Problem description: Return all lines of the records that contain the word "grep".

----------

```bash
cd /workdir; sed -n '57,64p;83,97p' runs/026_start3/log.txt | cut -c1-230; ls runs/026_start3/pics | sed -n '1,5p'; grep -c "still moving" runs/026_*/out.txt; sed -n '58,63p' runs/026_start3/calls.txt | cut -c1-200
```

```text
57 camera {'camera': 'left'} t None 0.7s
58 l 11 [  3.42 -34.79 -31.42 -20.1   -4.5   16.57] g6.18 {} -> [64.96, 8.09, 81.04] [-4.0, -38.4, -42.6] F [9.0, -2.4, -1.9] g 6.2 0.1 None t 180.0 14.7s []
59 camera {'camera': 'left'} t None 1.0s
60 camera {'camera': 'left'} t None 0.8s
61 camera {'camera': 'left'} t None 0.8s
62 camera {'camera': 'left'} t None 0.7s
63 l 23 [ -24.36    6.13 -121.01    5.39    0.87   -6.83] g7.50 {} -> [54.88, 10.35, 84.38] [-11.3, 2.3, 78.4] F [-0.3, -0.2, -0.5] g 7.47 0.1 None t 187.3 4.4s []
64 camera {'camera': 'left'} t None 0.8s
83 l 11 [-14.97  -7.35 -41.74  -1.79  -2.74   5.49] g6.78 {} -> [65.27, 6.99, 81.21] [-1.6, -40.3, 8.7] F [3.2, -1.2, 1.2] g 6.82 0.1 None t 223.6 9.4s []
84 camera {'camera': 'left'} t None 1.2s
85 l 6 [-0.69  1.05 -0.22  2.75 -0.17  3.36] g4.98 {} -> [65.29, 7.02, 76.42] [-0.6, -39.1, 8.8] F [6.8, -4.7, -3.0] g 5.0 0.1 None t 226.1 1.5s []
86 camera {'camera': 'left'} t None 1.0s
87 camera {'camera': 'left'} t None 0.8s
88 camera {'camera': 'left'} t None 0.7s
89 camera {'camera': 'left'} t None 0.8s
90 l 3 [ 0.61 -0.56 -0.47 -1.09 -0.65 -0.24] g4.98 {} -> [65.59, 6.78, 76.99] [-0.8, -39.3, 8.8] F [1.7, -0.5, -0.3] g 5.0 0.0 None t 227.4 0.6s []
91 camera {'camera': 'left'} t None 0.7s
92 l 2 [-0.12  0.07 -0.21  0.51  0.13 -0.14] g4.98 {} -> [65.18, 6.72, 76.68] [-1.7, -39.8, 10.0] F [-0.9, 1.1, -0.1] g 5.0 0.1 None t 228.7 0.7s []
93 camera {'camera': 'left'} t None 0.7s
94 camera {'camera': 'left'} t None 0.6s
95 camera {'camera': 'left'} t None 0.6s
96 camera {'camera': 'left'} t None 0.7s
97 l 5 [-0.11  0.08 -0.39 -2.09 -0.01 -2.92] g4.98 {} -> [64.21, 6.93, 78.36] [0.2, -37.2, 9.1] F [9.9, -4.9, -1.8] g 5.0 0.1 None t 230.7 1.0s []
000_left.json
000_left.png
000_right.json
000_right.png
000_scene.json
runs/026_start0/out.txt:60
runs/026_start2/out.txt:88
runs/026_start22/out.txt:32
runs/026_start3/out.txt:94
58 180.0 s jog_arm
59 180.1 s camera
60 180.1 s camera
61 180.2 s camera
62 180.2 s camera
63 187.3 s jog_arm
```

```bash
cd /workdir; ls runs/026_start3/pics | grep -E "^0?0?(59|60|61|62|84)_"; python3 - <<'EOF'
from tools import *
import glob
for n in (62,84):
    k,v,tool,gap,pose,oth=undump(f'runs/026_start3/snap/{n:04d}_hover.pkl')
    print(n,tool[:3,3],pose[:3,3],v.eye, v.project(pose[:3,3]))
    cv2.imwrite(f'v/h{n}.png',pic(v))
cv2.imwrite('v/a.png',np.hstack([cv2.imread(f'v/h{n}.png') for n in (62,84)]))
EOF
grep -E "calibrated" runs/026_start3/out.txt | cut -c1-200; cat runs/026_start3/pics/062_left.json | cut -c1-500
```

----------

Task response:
cd /workdir; sed -n '57,64p;83,97p' runs/026_start3/log.txt | cut -c1-230; ls runs/026_start3/pics | sed -n '1,5p'; grep -c "still moving" runs/026_*/out.txt; sed -n '58,63p' runs/026_start3/calls.txt | cut -c1-200
cd /workdir; ls runs/026_start3/pics | grep -E "^0?0?(59|60|61|62|84)_"; python3 - <<'EOF'
grep -E "calibrated" runs/026_start3/out.txt | cut -c1-200; cat runs/026_start3/pics/062_left.json | cut -c1-500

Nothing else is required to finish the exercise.